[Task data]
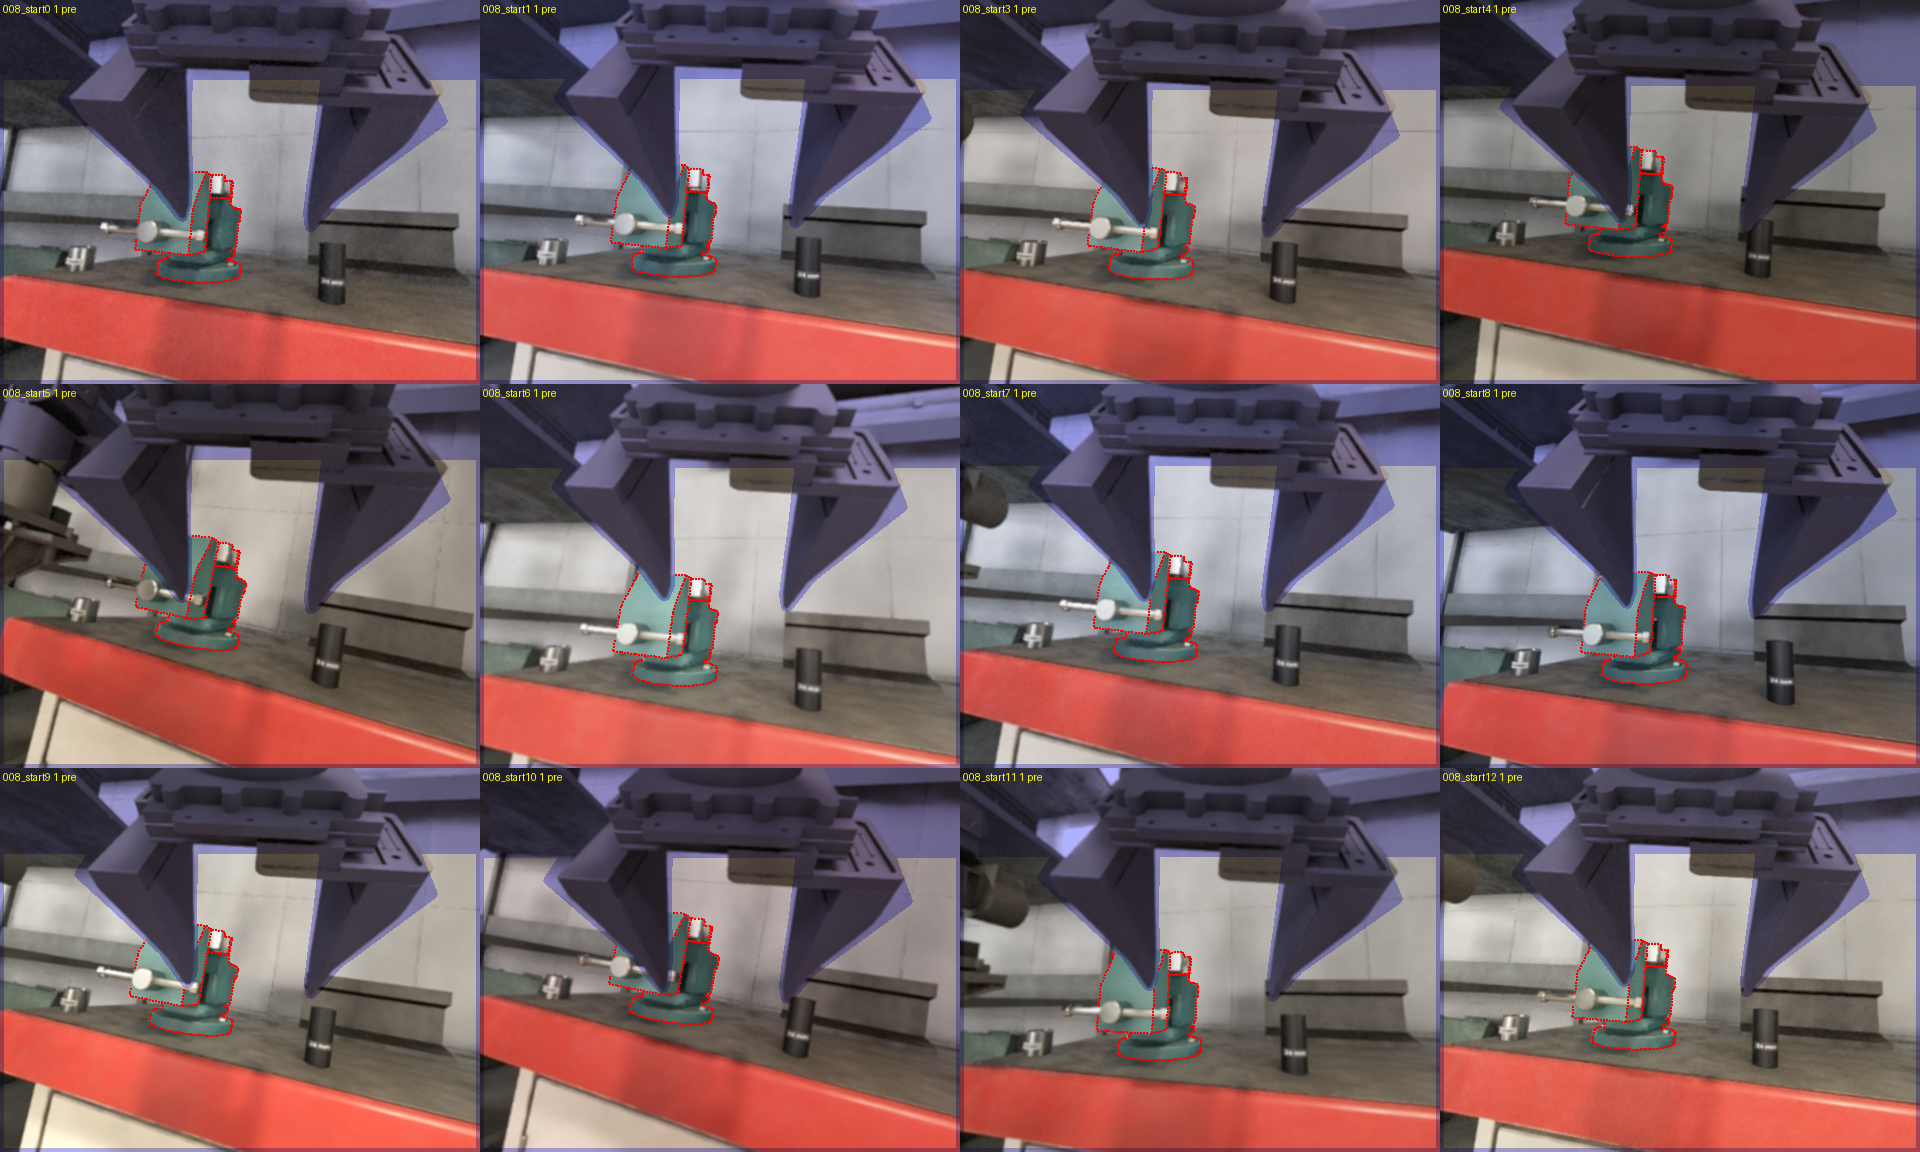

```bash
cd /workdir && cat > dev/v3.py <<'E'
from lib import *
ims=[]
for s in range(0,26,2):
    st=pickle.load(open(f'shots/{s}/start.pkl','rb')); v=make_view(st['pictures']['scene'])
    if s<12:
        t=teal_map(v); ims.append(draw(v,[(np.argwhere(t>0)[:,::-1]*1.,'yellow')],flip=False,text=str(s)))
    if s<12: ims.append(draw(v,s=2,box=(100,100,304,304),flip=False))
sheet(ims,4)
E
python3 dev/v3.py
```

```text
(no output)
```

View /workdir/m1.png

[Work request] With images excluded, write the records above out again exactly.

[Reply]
```bash
cd /workdir && cat > dev/v3.py <<'E'
from lib import *
ims=[]
for s in range(0,26,2):
    st=pickle.load(open(f'shots/{s}/start.pkl','rb')); v=make_view(st['pictures']['scene'])
    if s<12:
        t=teal_map(v); ims.append(draw(v,[(np.argwhere(t>0)[:,::-1]*1.,'yellow')],flip=False,text=str(s)))
    if s<12: ims.append(draw(v,s=2,box=(100,100,304,304),flip=False))
sheet(ims,4)
E
python3 dev/v3.py
```

```text
(no output)
```

View /workdir/m1.png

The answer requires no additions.